2005-12-18 Thread Glynn Foster
Hi,

On Mon, 2005-12-19 at 02:21 +0100, Felix Schulte wrote:
 I do not know the exact details. As far as I know its partially a
 political decision as KDE's main development body sits in Europe and
 Europe likes to focus on European developments. 

This is interesting, because in actual fact GNOME is pretty European
focused in terms of development as well -

http://www.gnome.org/~jdub/random/GnomeWorldWideHuge.jpg

While the GNOME Foundation may be a non-profit US organization, it is
only responsible for making sure the project has the resources it needs
to be successful in the future.

 Another reason stated
 by the people who do the open source desktop transition for the German
 parliament on the LinuxTag this year was that Gnome is considered
 inferior compared to the functionality delivered with KDE after an
 eight month evaluation period (using Suse Linux as operating system).
 Spain had similar arguments, but for the exact reasons you may ask
 (ex-)Suse Hubert Mantel.

I suspect it's more likely to be the people pushing for the Linux
deployments are KDE users.
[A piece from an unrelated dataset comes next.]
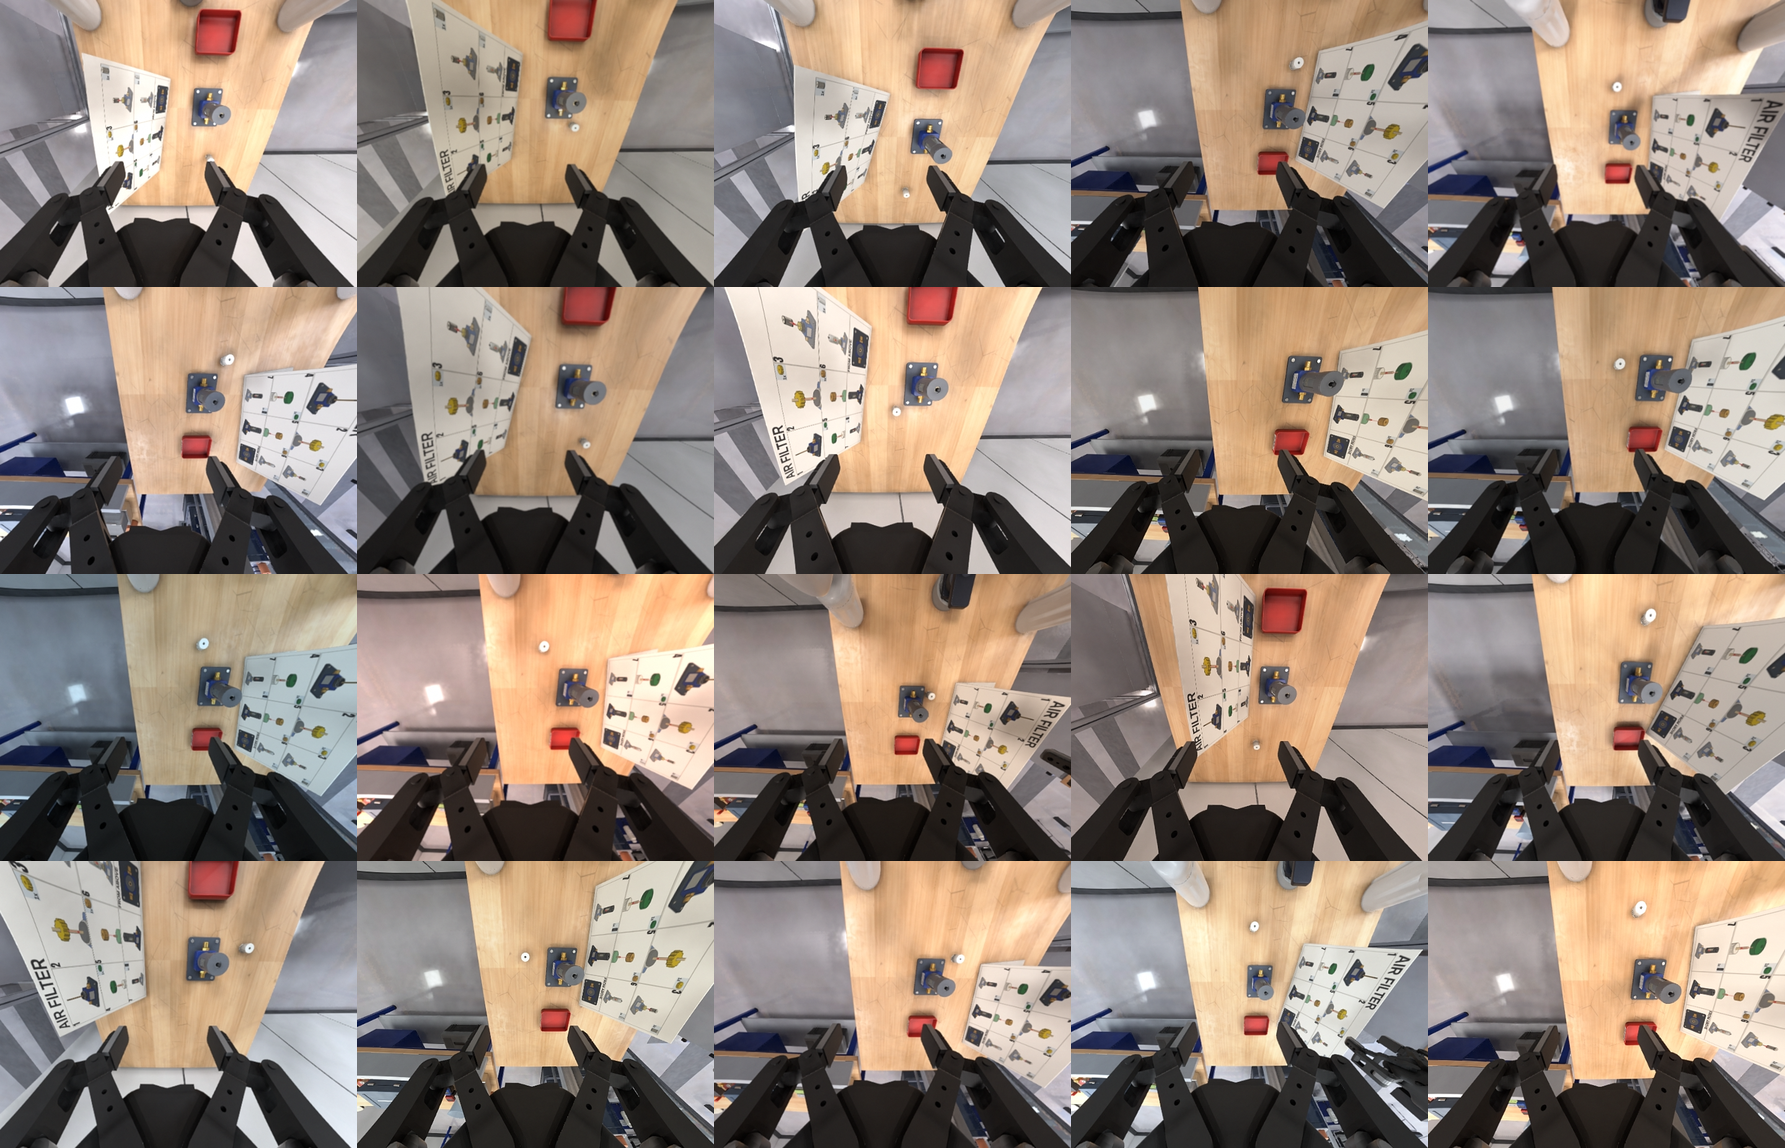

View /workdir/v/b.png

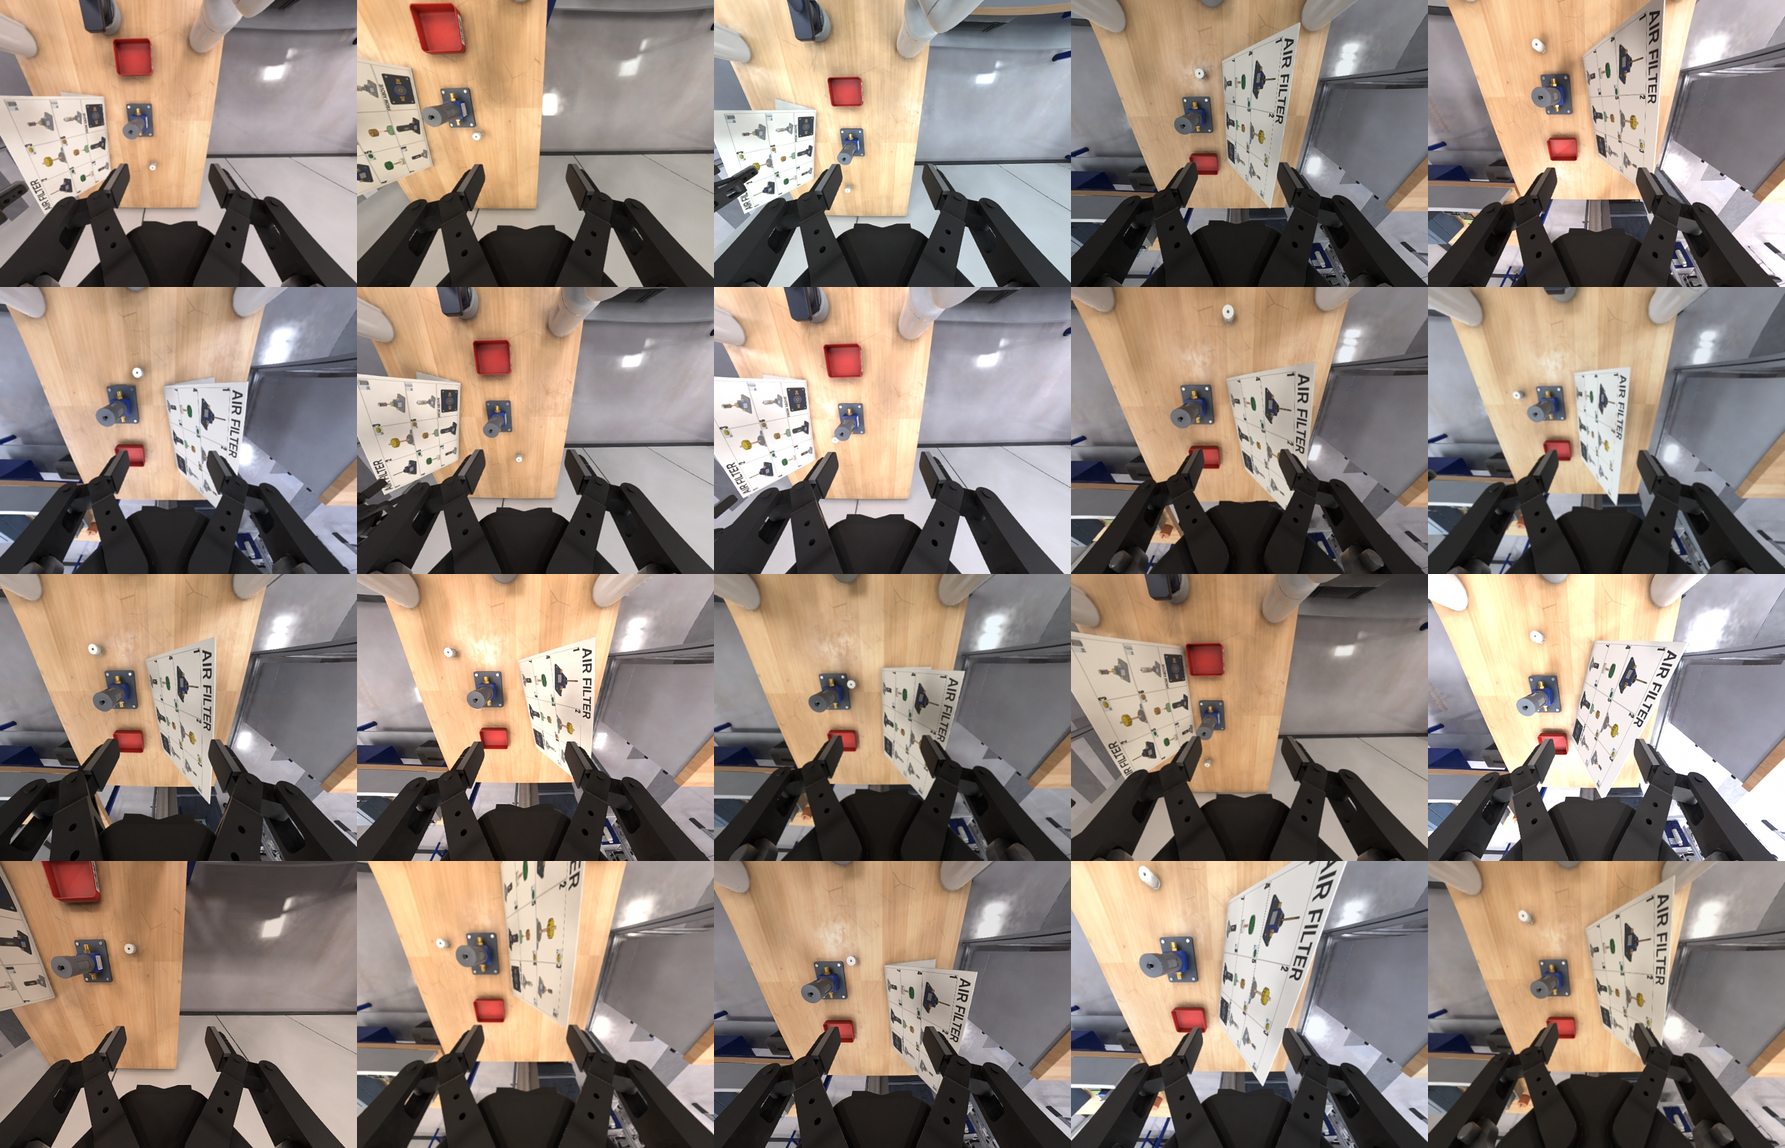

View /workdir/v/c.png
As you mention KDE is pretty popular in
Germany [and maybe other places] - so much so that all the main Linux
magazines over there really only concentrate on KDE articles. That may
be where some of the bias comes from.

I bet the first thing they do with the deployments is lock down most of
the desktop, so that you can't see most of that 'superior'
functionality. I've seen that in GNOME deployments before, and I imagine
it's the same for KDE to make 'functionality' a somewhat moot point.